[Stackless] Stackless and Twisted

Andrew Francis andrewfr_ice at yahoo.com
Wed Aug 8 05:14:07 CEST 2007


Hello Christian et al:

>Trying to get up-to-date, reading all stuff about
>Stackless that I almost forgot, I found the ideas
>about twisted integration, again.

>It was mentioned from time to time, also different
>approaches were tried.

>Now I'm a bit confused if there is any consensus what
>a stackless/twisted integration should be, and if
>there are any problems left.

I am about to give a talk to the Ottawa Python User's
Group (OPAG) about my experiences with Stackless
Python and Stackless. I would like to believe my
WS-BPEL prototypes are non-trivial applications. So
far I am really pleased with Stackless and Twisted.
Still I have much to learn.

Based on my experiences, here are some of my thoughts.

1. For the vast bulk of projects, one can readily
integrate Twisted with Stackless in a straightforward
fashion. Look at the examples in the repository.

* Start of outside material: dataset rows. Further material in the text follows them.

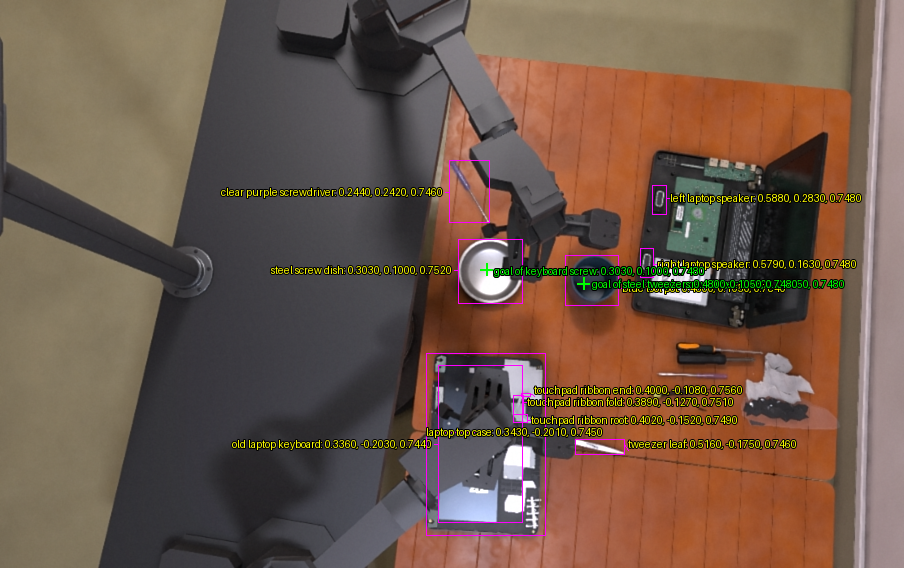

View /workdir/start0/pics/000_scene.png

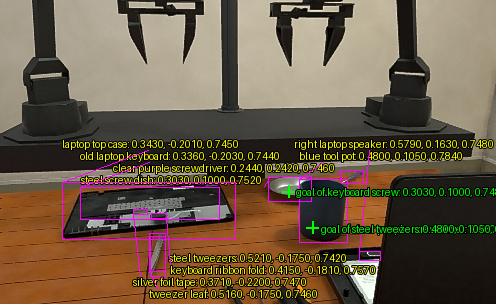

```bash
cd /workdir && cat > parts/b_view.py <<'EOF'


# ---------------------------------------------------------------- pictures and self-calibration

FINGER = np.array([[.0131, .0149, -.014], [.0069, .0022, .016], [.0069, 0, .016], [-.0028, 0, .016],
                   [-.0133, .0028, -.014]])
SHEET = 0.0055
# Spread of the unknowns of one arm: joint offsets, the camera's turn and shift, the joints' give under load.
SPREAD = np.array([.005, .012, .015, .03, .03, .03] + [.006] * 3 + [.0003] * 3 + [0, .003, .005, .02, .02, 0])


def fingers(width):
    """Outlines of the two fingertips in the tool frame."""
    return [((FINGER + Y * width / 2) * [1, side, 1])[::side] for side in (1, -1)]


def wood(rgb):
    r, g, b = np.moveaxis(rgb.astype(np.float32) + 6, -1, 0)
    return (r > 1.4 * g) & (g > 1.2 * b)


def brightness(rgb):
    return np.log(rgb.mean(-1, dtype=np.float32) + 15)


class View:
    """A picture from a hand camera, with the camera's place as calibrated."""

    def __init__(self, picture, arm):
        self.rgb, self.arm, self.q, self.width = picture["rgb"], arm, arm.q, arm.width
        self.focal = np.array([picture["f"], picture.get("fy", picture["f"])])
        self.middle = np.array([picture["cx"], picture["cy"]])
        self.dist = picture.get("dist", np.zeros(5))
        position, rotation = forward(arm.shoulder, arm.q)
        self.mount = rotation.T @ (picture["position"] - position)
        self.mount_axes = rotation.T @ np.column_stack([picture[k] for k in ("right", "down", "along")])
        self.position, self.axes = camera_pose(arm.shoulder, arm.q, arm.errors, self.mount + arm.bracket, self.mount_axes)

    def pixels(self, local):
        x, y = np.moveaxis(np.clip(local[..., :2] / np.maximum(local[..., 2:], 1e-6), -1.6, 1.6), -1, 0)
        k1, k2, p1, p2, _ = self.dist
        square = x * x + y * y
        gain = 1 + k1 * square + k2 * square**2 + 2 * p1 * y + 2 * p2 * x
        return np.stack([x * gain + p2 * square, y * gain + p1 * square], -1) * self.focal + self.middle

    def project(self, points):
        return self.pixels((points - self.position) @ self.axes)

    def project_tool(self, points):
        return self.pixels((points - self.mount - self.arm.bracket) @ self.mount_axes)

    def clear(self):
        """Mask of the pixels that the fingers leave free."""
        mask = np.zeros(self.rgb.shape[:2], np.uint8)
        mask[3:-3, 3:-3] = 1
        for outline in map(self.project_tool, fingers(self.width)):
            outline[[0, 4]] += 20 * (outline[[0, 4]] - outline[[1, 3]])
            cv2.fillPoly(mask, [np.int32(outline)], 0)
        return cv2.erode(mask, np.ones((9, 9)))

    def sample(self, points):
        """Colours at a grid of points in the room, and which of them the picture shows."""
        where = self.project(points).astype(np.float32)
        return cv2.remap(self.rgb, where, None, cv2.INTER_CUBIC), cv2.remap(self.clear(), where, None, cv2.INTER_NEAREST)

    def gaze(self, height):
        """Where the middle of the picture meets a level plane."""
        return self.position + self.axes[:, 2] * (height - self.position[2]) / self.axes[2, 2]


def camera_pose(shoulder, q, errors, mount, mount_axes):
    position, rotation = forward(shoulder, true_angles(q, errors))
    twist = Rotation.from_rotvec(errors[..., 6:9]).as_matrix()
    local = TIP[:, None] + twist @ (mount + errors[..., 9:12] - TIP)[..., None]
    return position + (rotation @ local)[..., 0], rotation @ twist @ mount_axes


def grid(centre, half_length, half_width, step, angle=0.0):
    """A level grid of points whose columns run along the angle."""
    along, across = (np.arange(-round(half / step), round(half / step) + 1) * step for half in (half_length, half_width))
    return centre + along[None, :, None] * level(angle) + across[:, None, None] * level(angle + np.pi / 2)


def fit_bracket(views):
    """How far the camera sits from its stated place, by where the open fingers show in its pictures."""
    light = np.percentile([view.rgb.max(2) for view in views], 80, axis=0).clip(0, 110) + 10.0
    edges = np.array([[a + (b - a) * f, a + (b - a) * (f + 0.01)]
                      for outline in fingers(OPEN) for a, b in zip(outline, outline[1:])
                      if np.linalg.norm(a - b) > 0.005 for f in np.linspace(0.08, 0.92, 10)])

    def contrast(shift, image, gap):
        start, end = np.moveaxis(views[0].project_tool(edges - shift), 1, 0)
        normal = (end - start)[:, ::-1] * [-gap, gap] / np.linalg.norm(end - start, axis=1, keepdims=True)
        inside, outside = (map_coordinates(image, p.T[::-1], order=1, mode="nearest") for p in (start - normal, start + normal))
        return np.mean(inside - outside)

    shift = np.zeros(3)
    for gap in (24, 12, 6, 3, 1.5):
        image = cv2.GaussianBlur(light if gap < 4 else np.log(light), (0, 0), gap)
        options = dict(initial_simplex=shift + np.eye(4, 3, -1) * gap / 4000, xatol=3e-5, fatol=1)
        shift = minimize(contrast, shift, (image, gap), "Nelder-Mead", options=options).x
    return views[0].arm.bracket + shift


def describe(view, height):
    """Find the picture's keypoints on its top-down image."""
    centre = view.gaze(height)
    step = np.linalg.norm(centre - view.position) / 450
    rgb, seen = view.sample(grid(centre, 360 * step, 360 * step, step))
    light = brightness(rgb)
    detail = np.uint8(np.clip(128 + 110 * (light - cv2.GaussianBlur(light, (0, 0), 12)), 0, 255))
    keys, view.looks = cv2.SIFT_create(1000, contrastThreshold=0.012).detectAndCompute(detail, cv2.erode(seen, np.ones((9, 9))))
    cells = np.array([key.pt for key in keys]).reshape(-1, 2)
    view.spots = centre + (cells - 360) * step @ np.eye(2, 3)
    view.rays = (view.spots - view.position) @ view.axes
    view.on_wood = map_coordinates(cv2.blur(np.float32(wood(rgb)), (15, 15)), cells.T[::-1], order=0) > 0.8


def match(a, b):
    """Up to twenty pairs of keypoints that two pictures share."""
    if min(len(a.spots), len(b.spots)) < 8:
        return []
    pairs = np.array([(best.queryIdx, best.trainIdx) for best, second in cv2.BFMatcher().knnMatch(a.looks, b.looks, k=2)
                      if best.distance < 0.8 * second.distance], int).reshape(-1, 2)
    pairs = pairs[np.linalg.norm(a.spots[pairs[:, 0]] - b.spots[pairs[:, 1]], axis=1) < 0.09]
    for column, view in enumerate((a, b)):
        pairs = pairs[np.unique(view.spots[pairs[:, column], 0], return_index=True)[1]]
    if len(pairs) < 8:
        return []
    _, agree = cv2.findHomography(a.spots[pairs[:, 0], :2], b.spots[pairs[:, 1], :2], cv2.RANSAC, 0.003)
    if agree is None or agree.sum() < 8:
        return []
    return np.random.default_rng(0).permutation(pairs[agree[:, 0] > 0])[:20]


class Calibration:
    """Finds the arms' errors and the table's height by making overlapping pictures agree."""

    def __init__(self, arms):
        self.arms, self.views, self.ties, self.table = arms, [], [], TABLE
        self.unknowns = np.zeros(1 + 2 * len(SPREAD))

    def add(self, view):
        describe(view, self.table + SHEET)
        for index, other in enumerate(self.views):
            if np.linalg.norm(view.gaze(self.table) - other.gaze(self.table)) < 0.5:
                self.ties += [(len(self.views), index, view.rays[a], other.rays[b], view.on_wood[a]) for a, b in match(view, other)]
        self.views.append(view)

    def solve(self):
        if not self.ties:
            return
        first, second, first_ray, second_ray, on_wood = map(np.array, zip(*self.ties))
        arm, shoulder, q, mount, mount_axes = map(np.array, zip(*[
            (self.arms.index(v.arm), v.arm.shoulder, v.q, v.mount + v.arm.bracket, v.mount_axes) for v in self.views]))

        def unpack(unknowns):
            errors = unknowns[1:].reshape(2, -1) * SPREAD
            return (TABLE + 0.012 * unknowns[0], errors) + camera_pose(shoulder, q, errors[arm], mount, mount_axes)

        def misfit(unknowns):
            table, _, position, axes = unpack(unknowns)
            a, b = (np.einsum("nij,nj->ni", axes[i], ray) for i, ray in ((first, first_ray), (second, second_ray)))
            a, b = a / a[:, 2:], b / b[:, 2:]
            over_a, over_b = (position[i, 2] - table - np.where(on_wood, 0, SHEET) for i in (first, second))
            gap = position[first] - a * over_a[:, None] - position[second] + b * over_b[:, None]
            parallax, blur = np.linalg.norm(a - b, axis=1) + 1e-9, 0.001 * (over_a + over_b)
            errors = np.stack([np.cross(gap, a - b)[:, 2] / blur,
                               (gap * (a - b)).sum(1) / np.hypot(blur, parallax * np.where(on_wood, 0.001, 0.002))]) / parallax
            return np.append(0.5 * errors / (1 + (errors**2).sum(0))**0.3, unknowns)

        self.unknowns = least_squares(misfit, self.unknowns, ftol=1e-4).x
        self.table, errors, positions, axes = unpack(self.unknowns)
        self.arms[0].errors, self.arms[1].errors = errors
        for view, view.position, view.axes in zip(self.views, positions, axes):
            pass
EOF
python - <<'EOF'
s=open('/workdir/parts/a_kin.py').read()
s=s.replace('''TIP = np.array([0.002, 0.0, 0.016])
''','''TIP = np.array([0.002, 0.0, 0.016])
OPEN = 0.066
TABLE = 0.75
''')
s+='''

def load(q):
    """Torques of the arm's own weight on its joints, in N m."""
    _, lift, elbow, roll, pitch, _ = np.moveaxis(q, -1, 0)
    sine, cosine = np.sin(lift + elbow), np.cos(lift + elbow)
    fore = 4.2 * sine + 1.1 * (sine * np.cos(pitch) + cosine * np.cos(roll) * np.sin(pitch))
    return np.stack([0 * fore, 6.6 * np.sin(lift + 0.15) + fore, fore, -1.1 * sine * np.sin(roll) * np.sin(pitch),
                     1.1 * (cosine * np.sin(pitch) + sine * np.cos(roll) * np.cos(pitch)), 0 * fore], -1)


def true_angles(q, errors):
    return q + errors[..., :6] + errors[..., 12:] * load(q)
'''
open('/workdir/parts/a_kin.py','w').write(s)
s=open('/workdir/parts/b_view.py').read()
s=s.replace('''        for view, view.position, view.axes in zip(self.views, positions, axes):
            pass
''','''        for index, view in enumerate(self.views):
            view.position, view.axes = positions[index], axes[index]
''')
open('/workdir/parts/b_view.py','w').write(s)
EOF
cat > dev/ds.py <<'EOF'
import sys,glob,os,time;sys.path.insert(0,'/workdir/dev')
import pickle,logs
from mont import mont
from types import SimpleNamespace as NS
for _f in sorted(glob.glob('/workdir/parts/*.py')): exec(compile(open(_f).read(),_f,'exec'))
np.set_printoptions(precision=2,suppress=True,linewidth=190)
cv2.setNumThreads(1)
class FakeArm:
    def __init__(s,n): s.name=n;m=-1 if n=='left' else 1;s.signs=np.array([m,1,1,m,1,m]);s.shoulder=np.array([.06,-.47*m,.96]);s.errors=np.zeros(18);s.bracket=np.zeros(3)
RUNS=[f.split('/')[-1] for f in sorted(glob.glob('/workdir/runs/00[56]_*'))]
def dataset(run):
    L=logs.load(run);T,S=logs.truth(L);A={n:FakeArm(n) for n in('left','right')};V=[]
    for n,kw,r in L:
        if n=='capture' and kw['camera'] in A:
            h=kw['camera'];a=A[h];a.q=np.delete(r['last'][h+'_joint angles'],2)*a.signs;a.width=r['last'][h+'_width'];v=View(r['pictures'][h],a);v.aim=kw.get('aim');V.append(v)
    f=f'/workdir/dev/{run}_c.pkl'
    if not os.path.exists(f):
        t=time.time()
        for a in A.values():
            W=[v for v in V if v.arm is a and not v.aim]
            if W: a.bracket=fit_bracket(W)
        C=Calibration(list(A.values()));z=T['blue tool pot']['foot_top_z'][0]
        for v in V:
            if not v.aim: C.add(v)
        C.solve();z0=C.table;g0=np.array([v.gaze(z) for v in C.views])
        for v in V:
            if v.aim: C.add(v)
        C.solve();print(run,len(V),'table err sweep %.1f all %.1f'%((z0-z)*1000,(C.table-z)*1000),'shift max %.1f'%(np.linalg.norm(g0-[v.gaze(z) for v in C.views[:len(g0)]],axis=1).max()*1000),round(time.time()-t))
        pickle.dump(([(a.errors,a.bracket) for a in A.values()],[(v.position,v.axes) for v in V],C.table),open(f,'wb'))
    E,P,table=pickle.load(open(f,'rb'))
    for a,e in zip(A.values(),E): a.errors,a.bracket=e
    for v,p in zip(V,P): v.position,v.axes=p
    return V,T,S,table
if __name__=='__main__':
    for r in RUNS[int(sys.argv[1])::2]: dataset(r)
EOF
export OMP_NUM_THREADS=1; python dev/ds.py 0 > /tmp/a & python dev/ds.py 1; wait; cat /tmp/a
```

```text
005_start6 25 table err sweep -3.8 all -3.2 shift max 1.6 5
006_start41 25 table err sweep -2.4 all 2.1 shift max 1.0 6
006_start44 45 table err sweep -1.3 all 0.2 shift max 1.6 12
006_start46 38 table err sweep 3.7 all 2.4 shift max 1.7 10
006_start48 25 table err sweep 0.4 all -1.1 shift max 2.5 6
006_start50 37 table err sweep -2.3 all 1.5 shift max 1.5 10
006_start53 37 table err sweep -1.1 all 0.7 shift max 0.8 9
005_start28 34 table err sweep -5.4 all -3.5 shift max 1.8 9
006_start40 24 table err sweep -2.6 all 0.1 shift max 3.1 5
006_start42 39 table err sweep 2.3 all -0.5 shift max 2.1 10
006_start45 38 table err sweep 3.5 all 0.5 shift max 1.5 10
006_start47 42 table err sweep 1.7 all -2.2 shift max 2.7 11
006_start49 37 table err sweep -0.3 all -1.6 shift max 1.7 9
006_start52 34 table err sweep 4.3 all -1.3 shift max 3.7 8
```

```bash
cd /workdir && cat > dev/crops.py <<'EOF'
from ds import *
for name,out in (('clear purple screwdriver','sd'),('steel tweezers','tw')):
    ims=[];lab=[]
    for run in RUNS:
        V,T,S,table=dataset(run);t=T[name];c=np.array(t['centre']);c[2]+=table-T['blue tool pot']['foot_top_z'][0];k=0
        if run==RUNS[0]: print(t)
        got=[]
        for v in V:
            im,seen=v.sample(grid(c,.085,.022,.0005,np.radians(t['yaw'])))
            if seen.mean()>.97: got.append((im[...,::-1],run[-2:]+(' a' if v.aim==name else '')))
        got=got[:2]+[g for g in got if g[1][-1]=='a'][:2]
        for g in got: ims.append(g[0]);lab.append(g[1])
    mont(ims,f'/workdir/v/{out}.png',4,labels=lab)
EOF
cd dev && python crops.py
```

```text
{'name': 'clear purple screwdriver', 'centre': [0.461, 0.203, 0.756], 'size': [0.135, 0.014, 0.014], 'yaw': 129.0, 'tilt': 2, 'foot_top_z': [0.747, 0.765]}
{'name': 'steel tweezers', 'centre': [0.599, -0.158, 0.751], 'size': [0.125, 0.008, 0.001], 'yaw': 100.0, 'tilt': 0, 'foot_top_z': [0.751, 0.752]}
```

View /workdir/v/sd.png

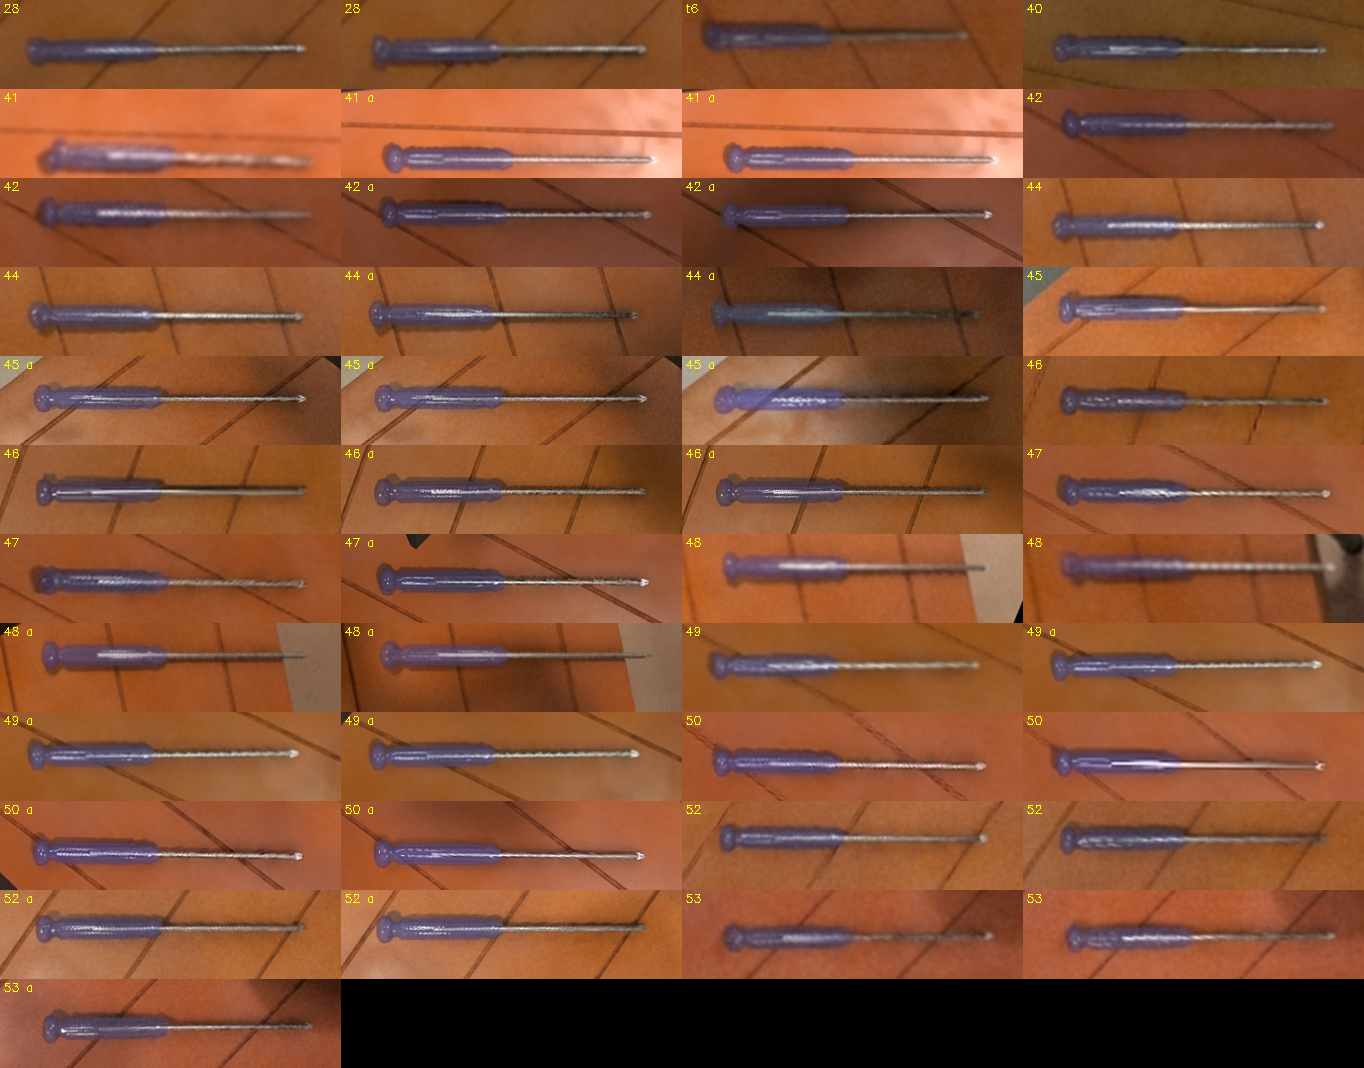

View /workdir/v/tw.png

2. To address a concern I believe you raised in the
past (and advice from Glyph about the reactor), it
seems that nothing have to be done to the Stackless or
Twisted code bases, to get them to inter-operate. I
feel this is a big win.

Note, it seems that much of the time, there is not a
need to use native threads...

3. If your application is not purely reactive (i.e.,
it just sits there and waits for input) AND/OR you
wish to make Twisted calls from within a request
handler, you need a slightly more complicated
architecture 

A) Typically the reactor is a tasklet. Therefore it is
desirable to have the reactor tasklet yield, so that
other tasklets that wish to run, can run. I find the
easiest approach is to have a Twisted Task
periodically call schedule(). This works because the
Task is a part of the reactor tasklet.

B) Given A,  It is possible to "deadlock" the reactor.
I have done this by having a request handler  wait on
channels, while other tasklets made Twisted calls. In
turn, the tasklet that would issue the HTTP response
was waiting for aformentioned tasklet to complete.
Since the request handler is a part of the reactor
tasklet, the reactor main event loop cannot iterate.
Hence tasklets that depend on Twisted will grind to a
halt.

I avoided this by having the request handler execute
in its own tasklet.
 
Christian assuming I am right, the two downsides are
speed and I use an extra tasklet per request. Then
again, that last solution is probably specific to my
project and overkill for most folks. When I have time,
I would like to learn how to use something like
slprofile to analyse what is going on. Without data
and tests, it is difficult to improve the system .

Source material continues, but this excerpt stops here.